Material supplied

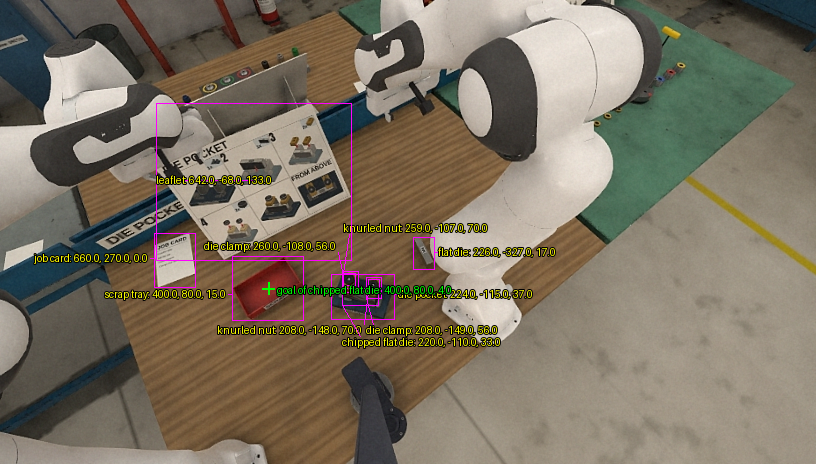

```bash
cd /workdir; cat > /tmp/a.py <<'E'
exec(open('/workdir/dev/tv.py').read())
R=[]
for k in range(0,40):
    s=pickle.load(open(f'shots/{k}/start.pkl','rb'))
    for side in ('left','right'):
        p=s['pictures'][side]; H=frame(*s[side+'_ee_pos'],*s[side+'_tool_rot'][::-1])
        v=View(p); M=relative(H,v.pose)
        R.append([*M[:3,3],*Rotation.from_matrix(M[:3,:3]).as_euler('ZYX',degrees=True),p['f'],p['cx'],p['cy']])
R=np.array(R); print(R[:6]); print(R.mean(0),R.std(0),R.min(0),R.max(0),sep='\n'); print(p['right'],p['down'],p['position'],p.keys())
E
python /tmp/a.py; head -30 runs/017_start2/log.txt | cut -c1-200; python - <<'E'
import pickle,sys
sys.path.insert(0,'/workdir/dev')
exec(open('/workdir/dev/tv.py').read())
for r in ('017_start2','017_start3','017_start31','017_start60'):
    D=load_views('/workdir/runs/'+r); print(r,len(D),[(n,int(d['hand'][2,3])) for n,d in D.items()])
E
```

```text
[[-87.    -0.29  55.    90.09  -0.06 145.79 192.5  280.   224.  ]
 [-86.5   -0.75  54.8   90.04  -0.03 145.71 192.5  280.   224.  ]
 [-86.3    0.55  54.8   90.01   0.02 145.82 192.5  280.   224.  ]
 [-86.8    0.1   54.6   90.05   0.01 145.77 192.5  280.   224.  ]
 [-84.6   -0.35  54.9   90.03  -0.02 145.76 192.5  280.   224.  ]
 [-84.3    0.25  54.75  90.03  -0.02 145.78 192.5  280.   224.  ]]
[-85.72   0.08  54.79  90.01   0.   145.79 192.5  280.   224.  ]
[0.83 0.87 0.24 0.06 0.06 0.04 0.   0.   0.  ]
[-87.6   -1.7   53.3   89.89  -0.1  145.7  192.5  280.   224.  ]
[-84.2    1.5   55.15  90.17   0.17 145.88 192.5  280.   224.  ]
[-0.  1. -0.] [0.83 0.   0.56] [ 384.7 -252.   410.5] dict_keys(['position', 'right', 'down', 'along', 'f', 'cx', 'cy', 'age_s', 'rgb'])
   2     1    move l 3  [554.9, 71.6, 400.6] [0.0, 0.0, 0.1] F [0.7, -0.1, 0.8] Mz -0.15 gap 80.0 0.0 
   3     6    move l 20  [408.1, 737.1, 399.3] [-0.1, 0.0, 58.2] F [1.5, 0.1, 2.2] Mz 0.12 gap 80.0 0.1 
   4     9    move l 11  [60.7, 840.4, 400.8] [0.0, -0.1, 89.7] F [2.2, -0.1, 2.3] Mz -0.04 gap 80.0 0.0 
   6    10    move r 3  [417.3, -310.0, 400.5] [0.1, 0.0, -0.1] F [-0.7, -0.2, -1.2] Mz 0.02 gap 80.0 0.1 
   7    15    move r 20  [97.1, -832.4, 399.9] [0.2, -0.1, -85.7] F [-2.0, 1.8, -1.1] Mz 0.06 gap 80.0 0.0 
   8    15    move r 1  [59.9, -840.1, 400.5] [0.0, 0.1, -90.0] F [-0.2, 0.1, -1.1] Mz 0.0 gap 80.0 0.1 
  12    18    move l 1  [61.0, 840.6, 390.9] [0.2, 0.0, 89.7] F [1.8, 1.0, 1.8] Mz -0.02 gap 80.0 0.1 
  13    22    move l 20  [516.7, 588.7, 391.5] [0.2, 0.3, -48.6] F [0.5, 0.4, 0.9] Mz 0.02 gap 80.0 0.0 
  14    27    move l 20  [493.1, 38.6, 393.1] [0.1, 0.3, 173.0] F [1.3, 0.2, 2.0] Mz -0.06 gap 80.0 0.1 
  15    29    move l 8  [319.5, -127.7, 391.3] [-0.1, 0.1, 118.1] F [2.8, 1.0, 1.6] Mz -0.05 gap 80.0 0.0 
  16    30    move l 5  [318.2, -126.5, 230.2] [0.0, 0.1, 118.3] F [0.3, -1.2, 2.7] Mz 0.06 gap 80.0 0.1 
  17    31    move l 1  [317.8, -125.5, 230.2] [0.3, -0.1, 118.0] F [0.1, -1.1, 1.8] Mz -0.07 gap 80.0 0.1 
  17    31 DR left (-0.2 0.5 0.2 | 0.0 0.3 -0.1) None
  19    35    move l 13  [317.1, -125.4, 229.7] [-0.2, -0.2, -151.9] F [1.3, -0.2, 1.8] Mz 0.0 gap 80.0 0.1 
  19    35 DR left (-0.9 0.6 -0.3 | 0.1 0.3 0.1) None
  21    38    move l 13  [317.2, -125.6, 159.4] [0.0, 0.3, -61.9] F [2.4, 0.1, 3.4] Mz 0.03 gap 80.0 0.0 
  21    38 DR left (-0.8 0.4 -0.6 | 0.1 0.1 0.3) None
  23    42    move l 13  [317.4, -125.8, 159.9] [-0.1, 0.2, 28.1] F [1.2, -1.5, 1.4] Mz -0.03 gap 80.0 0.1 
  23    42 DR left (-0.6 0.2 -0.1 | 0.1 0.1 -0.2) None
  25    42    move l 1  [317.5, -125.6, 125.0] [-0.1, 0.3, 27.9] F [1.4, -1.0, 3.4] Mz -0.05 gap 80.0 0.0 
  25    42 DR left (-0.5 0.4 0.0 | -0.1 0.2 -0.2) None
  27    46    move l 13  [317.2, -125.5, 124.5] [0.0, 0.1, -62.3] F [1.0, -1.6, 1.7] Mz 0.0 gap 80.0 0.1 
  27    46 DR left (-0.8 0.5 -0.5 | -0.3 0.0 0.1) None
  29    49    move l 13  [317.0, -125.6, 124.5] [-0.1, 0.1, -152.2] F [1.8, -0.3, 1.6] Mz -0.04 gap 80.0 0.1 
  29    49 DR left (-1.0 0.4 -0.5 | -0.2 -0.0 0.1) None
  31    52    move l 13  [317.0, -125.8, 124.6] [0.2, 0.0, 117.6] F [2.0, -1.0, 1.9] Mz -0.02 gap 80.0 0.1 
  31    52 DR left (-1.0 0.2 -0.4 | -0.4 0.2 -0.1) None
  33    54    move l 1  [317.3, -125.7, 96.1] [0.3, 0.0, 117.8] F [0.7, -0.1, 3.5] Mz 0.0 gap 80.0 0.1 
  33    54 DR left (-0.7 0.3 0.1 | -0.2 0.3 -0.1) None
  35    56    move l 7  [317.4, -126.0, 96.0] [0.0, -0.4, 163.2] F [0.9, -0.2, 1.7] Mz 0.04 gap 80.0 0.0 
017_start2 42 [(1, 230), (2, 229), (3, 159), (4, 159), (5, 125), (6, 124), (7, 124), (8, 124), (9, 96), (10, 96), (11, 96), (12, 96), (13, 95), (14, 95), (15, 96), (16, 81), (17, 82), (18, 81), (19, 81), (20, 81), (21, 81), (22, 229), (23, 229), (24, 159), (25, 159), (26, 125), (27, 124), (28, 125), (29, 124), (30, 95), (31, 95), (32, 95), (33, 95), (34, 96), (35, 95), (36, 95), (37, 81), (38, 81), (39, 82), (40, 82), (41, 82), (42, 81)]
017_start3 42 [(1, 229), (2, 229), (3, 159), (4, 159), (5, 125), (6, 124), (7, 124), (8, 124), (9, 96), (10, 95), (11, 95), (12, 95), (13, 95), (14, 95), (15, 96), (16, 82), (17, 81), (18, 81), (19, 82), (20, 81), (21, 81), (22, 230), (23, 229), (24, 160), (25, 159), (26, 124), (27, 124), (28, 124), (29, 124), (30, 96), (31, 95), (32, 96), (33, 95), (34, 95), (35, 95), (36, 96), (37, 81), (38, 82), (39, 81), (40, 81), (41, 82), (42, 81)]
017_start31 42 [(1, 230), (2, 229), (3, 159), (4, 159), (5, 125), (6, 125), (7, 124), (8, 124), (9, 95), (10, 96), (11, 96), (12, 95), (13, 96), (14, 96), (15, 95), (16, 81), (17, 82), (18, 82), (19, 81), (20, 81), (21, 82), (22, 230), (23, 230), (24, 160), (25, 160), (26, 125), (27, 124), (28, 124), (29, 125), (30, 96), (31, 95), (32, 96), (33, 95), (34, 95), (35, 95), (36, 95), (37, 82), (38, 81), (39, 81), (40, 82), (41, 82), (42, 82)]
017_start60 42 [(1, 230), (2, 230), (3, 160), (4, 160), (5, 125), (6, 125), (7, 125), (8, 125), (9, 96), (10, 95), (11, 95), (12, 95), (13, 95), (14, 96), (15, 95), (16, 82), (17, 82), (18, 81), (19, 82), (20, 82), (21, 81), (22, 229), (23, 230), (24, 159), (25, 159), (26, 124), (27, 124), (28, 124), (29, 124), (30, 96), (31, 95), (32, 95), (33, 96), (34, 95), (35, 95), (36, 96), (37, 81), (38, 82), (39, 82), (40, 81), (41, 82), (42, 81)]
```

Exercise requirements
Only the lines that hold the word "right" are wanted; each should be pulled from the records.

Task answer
    for side in ('left','right'):
R=np.array(R); print(R[:6]); print(R.mean(0),R.std(0),R.min(0),R.max(0),sep='\n'); print(p['right'],p['down'],p['position'],p.keys())
[-0.  1. -0.] [0.83 0.   0.56] [ 384.7 -252.   410.5] dict_keys(['position', 'right', 'down', 'along', 'f', 'cx', 'cy', 'age_s', 'rgb'])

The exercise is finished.